Keith Sonnet, UNISON head of local government, outlined the campaign group's opposition:

'Prices would rise, take up would fall, nutritional standards would be threatened and school meals subsidies vanish completely, this proposal is totally unacceptable. It is our strongly held belief that delegation is unworkable and undesirable; it would lead to confusion and is a recipe for disaster for school dinners.

'The group's aim is for a school meals service equipped and resourced to deliver a modern nutritional diet for young people wherever they attend school and at affordable prices. Delegation is placing another burden on the plates of already overloaded head teachers who will have to negotiate the contacts and oversee providers in addition to their existing work.'

The group believes that compulsory delegation of school meals budgets to individual schools would be a recipe for disaster because:

- the long awaited introduction of nutritional standards would be jeopardised due to the lack of school level expertise in running the service, and the impossibility of monitoring those standards across individual school contracts;

- the government's wish to reduce social exclusion may be frustrated.

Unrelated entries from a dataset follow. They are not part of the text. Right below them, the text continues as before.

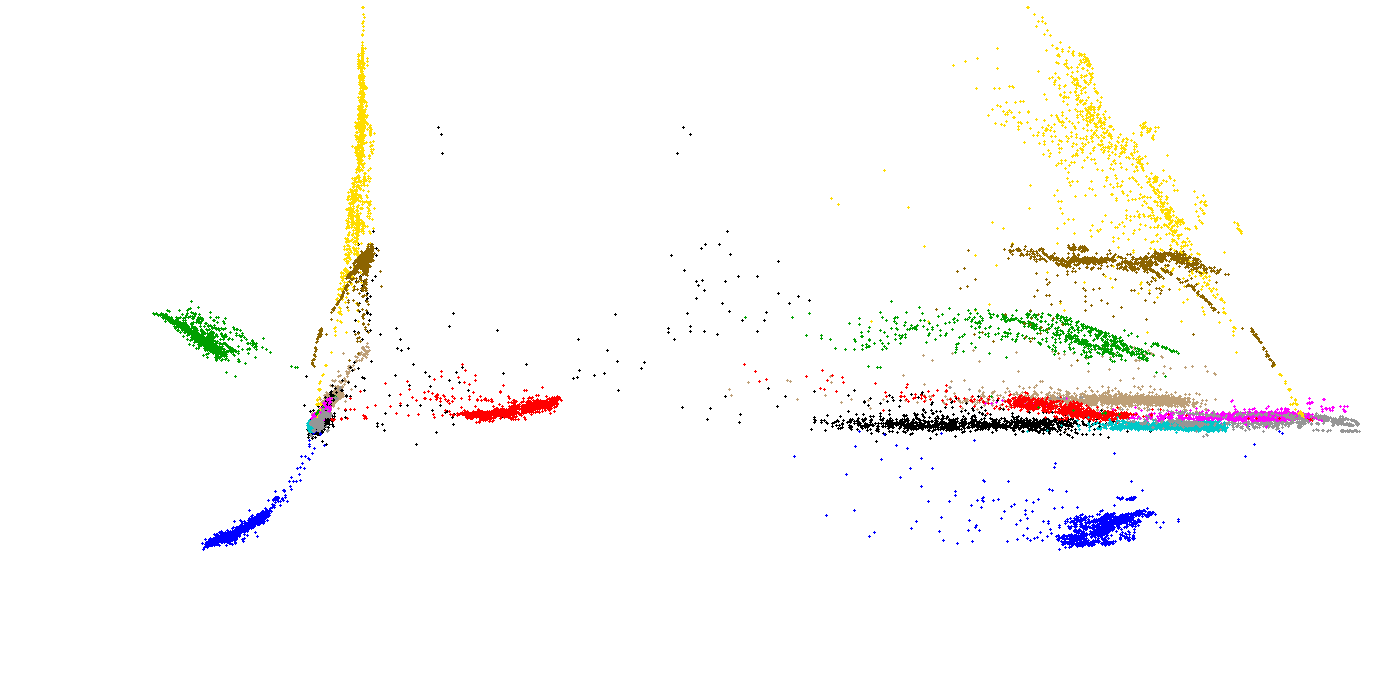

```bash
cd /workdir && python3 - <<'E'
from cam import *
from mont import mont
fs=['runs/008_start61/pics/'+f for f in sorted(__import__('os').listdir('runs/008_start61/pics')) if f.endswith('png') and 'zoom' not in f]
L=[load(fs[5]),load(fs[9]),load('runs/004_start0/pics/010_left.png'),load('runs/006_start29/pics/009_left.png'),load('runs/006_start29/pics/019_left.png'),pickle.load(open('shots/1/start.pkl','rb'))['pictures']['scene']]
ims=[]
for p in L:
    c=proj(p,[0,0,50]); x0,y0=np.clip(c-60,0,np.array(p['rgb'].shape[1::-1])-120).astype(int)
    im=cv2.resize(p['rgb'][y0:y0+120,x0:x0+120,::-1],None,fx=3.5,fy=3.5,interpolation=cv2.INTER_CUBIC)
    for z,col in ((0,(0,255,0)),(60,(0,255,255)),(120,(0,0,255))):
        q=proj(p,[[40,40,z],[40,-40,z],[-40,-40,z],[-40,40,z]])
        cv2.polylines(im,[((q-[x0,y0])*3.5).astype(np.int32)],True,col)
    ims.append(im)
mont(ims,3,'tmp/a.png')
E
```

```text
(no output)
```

Local authorities' ability to target services at those groups vulnerable to exclusion depends upon services such as free school meals, not being fragmented via LMS delegation.

- head teachers, teaching staff and support staff are overburdened as it is and would not welcome the extra administrative demands of running the school meals service;

- caterers would lose economies of scale and with this would go a disincentive to invest in, or refurbish kitchen equipment. This could have impact on health and safety;

- economies of scale also make possible LEAs' standard school meal prices, and if these can no longer be delivered, smaller schools in particular will suffer;

- schools may be faced with the choice of either subsiding school meals from the delegated budget or reducing meal quality or putting up prices. Changing quality or price is almost certain to result in a fall in take-up;

- with the government suggesting that individual schools be exempt from the new duty off best value, what safeguards will be provided for the future quality of meals and for parents and children to have their say on school meals?

The groups will be encouraging their members to lobby MPs, education authorities and schools pointing out the pitfalls of delegation.